Can you give an example, then we can work through it with you?
I don't think so, because with specific examples it's always easy simply to apply one of the rules and that answers the question, but what I'm looking to do is understand all the rules rather than how they apply, because I just don't know them yet.
OK, I can show what I've got when it comes to the acidity of H atoms (i.e. a more acidic H atom is one that is likeliest to dissociate or be removed by the base in solution). Please correct me on anything that is wrong:
1. Which atom is the H attached to? Let this atom be called X. Then in order of decreasing acidity of the H atoms attached to X, we have X=I, Br, Cl, S, P, F, O, N and C (I'm not entirely sure about the order of the "S, P, F, O" block).

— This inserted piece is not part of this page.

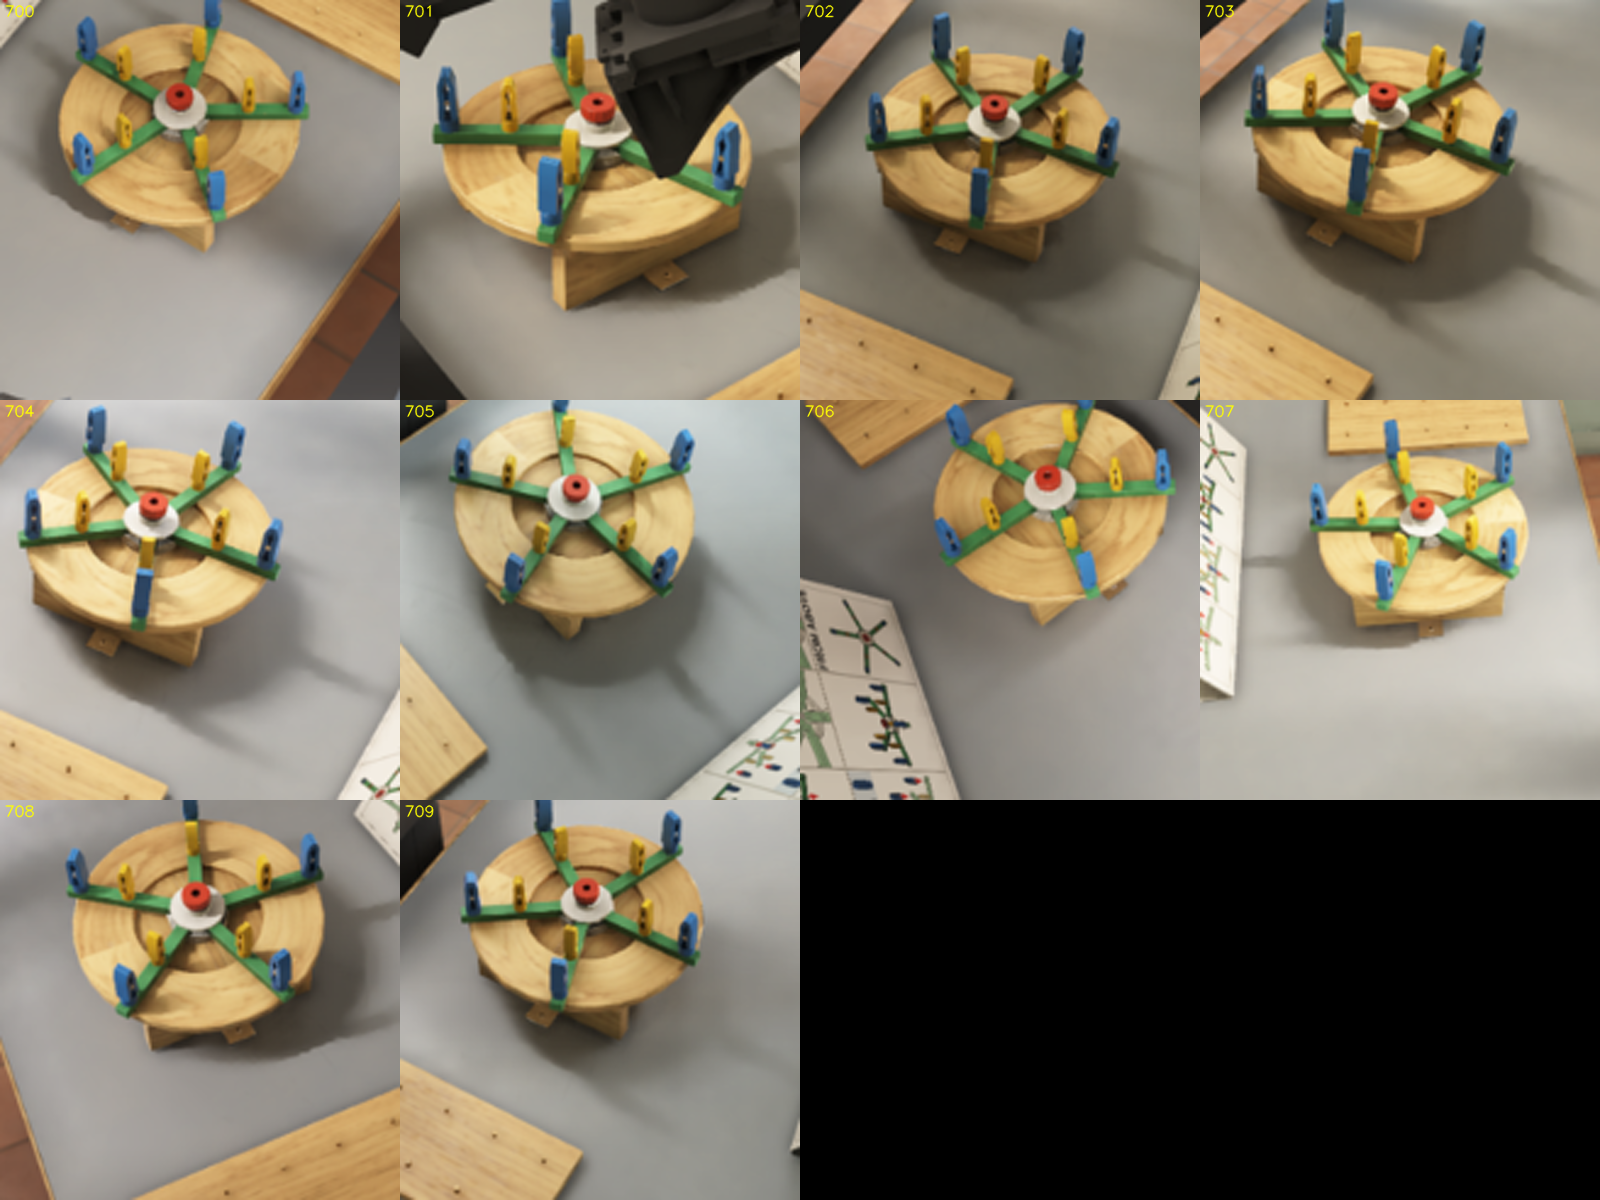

2. If X is attached to the C from C=O, or C from C=C, the acidity is increased (C=O > C=C). In the general case where X is attached to the M
1 from M
1=M
2 (where M1 and M2 are two atoms), the more electronegative M
1 and M
2 are the more acidic the protons on X will be.
3. The presence of electronegative atoms near X increases acidity of protons on X. The closer they are the more acidic; the greater their electronegativity, the more acidic; the greater their number, the more acidic. (I think that's the rough order of precedence as well - the closeness is the most important factor, followed by their place in the electronegativity series, followed by how many of them there are.)
4. If X is attached to one of the C atoms from C≡C, the protons on it will be more acidic than if X were simply attached to C atoms single bonded. (The same applies even if, instead of C carbon, we have something like N nitrogen instead.)
There must be a few inaccuracies which I would appreciate if you could correct, but on the whole this is what I can glean from the textbook.
If you could help me with that first, we can move on later to how this relates to the opposite, which is likelihood of protonation rather than likelihood of dissociation.